I didn’t have an Anakin Skywalker moment where I dramatically declared that paladins were evil and started on my path to the dark side. Instead, I decided to engage in a little might makes right using the power of my pen, which as we all know is mightier than the sword.

I sifted through my research for something to build on and settled on the Knights Hospitaller. Their order started, as the name implies, with a hospital. They provided medical care and lodging for the unwashed barbarians–I mean, the pilgrims visiting Jerusalem, and eventually expanded to include military protection for those travellers. (And briefly, weirdly, the Italian air force after World War II, sort of.) That origin in healing rather than harming appealed to me immensely, and I built on that foundation for Kel’s order, focusing on principles of medical care, teaching, mutual aid and protection.

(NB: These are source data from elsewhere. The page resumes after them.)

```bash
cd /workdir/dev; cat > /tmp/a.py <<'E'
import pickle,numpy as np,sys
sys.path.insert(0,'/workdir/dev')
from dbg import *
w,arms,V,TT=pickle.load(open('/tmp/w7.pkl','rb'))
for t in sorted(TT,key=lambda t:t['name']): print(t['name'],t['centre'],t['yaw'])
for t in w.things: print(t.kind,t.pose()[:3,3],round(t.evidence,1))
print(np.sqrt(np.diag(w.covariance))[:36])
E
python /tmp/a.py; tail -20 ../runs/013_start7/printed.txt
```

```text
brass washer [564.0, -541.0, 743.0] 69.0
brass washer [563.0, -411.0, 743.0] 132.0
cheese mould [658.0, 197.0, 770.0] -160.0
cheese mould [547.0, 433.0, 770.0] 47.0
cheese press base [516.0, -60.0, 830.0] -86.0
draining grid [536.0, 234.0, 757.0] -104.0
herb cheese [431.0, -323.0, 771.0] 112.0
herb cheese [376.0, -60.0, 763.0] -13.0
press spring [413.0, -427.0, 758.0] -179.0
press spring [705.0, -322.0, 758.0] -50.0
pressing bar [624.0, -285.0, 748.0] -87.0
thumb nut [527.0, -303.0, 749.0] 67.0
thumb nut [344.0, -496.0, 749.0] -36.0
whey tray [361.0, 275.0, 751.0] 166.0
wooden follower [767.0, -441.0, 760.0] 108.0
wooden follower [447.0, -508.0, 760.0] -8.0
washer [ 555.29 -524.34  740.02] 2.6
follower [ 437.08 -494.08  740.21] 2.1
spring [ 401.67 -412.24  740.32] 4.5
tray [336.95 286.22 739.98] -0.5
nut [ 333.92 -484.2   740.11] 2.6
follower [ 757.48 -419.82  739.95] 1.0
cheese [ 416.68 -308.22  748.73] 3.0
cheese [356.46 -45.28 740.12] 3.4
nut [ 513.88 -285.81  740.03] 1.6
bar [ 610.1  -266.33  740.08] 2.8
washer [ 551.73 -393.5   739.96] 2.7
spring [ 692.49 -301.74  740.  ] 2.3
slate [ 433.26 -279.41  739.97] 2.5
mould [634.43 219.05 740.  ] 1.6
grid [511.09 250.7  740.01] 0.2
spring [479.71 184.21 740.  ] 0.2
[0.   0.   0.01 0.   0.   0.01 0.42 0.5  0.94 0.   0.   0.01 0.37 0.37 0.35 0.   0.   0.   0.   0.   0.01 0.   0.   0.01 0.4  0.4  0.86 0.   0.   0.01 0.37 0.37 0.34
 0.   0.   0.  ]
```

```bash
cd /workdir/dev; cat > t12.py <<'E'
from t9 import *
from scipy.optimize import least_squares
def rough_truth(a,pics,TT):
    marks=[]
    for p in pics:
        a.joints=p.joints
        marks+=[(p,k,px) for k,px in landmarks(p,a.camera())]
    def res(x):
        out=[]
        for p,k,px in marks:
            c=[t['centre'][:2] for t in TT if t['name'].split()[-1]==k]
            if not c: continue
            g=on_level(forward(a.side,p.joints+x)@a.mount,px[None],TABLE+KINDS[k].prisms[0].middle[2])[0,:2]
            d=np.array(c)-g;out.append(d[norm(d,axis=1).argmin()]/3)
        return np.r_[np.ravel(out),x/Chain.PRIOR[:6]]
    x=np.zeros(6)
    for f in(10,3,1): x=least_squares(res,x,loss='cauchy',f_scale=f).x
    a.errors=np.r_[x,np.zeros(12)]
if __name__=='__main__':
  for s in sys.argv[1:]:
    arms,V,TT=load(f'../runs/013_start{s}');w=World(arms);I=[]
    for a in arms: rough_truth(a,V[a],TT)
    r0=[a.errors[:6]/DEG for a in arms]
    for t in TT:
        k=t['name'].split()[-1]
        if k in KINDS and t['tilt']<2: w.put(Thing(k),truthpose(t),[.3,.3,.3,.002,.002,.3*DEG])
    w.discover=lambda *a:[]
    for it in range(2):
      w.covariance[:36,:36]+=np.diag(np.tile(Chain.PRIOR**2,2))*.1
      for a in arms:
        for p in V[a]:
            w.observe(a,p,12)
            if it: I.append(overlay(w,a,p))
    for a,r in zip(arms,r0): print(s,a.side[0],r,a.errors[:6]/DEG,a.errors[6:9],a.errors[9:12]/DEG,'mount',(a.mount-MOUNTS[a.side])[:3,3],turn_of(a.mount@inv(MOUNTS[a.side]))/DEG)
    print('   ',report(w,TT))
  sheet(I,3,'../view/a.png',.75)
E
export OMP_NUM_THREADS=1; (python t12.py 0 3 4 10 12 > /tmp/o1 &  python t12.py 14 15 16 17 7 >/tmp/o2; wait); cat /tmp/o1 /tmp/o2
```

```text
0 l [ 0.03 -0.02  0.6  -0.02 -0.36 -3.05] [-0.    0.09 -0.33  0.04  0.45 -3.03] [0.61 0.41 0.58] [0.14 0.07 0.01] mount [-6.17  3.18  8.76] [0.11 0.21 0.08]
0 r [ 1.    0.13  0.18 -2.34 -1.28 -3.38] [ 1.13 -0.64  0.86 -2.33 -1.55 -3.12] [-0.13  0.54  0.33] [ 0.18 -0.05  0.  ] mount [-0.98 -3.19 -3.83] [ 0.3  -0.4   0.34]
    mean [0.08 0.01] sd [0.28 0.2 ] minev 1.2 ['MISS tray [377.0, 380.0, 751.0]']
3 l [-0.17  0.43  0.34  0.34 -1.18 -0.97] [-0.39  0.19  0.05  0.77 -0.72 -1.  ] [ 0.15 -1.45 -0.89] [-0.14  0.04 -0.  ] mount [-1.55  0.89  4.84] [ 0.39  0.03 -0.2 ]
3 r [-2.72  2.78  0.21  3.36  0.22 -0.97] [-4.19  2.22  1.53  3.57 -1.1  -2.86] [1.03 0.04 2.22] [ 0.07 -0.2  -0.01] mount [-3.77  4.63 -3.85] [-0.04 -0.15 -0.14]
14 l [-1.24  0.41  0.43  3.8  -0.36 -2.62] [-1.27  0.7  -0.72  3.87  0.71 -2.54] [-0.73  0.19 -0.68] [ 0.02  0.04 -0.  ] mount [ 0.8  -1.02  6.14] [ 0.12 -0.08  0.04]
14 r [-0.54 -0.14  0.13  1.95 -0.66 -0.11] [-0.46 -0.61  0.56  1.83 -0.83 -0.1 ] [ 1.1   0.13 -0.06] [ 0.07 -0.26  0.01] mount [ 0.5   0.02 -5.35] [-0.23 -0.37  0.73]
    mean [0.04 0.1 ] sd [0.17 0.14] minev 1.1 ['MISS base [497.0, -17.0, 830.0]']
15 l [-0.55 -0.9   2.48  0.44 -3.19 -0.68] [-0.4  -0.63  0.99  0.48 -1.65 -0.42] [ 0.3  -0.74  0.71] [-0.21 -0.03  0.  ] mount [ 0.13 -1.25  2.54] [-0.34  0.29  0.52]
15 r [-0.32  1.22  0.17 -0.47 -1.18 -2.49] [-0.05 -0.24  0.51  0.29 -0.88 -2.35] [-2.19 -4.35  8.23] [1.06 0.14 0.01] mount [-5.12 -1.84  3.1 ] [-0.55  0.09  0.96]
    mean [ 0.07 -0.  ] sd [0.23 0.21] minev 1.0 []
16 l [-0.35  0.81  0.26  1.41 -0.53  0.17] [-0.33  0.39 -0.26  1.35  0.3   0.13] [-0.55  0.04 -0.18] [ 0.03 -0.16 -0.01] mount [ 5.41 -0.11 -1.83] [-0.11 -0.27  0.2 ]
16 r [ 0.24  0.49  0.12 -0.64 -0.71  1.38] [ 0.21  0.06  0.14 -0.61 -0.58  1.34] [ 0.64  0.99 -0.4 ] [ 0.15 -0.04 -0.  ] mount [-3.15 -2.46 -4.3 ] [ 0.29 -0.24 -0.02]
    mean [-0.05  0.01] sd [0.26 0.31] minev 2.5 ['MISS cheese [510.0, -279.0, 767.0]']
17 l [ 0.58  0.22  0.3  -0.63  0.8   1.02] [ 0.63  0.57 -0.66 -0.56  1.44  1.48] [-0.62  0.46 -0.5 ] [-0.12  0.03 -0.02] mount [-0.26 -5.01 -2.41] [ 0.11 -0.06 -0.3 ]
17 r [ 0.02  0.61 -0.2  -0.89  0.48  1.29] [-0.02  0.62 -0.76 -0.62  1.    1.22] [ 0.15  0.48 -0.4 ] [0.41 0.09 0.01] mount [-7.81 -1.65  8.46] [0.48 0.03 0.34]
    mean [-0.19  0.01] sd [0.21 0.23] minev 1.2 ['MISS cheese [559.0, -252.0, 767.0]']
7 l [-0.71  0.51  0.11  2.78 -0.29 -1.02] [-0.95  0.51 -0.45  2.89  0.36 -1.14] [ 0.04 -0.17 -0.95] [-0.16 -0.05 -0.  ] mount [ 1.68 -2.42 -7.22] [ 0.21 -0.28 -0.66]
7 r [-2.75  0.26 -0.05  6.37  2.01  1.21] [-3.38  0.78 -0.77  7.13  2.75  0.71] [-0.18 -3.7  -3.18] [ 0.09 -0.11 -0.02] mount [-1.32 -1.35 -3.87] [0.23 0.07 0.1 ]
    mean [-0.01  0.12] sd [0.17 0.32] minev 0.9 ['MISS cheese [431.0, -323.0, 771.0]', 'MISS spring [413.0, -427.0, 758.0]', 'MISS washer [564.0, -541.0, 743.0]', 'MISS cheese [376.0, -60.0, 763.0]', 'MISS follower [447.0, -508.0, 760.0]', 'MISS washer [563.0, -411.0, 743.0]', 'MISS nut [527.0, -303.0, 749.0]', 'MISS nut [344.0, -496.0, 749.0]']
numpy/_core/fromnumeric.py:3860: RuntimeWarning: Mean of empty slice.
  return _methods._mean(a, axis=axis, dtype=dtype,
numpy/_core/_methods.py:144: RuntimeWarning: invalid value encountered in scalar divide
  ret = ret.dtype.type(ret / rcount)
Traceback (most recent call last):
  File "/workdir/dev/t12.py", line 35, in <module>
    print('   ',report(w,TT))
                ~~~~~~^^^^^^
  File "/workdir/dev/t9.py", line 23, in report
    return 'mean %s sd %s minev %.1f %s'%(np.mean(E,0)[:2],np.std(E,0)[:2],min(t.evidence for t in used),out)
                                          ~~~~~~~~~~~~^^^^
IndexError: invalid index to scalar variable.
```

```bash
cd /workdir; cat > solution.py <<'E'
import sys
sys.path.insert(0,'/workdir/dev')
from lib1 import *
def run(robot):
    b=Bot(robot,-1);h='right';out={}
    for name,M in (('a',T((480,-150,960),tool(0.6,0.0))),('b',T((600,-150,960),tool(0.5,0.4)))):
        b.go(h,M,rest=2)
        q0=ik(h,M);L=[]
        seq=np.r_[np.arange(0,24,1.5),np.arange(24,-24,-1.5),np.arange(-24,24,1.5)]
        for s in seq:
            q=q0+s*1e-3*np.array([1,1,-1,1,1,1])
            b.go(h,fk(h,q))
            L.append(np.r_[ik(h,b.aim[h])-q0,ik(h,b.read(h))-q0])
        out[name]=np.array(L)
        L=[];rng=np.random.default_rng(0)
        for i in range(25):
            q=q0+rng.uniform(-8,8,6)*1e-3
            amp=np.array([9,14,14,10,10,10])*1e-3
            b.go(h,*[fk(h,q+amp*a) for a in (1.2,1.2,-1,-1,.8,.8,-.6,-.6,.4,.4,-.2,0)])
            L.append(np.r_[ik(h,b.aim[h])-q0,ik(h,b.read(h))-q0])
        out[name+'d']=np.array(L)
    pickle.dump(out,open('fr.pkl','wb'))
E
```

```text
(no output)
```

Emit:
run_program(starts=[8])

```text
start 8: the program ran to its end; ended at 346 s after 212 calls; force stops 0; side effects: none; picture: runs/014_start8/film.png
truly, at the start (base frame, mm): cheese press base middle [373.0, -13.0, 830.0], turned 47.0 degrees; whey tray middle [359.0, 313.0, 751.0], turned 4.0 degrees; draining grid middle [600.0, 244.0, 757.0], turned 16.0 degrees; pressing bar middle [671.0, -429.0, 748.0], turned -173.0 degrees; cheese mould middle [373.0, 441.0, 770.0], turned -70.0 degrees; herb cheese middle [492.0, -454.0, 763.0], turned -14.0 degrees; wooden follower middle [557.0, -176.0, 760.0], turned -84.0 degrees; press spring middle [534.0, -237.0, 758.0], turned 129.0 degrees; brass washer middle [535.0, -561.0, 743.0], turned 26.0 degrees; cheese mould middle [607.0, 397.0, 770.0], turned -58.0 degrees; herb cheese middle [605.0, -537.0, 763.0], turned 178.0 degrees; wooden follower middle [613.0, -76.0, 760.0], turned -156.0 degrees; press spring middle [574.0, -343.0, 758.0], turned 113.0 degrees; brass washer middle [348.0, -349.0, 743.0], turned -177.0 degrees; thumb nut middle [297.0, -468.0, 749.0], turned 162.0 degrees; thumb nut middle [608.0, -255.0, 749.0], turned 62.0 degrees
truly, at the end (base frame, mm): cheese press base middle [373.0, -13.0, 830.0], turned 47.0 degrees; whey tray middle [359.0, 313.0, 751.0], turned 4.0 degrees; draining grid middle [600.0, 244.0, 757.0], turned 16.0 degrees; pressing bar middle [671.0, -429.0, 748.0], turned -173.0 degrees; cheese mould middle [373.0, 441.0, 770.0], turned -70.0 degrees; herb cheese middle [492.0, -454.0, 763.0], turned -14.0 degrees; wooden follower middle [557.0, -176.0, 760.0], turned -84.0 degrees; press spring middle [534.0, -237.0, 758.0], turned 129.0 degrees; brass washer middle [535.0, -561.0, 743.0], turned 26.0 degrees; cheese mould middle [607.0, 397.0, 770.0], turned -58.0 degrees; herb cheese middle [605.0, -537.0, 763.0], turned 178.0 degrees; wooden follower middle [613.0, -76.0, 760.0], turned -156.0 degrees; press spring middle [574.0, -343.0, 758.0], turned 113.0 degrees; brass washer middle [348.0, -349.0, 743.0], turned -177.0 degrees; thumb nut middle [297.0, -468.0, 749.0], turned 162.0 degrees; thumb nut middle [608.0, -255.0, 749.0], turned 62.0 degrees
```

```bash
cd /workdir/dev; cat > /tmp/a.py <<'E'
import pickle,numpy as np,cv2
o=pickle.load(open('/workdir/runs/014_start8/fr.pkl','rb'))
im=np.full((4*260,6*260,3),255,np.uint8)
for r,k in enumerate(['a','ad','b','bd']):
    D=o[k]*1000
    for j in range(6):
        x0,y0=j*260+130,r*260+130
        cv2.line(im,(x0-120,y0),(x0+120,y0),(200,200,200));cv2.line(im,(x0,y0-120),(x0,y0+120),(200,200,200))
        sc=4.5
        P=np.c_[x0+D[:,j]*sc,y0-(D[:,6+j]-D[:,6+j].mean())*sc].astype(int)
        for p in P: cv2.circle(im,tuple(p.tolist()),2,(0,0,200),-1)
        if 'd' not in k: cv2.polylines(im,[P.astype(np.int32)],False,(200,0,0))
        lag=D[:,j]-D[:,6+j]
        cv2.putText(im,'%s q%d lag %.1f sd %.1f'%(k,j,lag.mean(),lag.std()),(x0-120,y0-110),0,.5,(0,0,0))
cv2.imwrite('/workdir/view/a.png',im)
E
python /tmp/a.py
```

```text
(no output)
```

For the character of Kel as a specific member of this order, I wanted someone strong, loyal, brave, and honorable in ways that would be tested by allies and taken advantage of by unscrupulous enemies. But justice sensitivity is a double-edged sword, so I leaned into her feelings of hopelessness about her situation. At the start of the book, Kel has intentionally withdrawn from society, living alone in a swamp and rarely engaging with her neighbors. She tells herself it’s necessary, to keep her enemies from finding her and using her as an excuse to shut down the sole remaining charitable arm of her order–or worse, to reignite war. She’s not wrong, but it’s not her whole truth; her former life of service was shattered by injustice, and she never recovered. She wallows in shame and guilt, subconsciously choosing to protect her wounded heart by avoiding exposure to circumstances that could remind her of her inability to defeat a massive, powerful empire.

If you’re really dedicated to justice, though–if you’re going to live that proverbial paladin life, better than the ugly mess scattered across the historical and fictional record–then hiding isn’t going to work. Avoiding exposure to injustice doesn’t make it disappear, it simply removes it from your field of vision. Kel learns this the hard way, and has to decide what she’s going to do when she can no longer look away.

Justice sensitivity can make us feel hopeless, helpless, powerless–but it can also galvanize us to make things right. Instead of hiding, we can show up. Instead of giving in, we can push back. Instead of surrendering, we can fight for justice. Empathy can weigh us down like lead boots as we climb those endless cliffs of inequity, but it can also give us wings to fly beyond them, all the way up to the stars.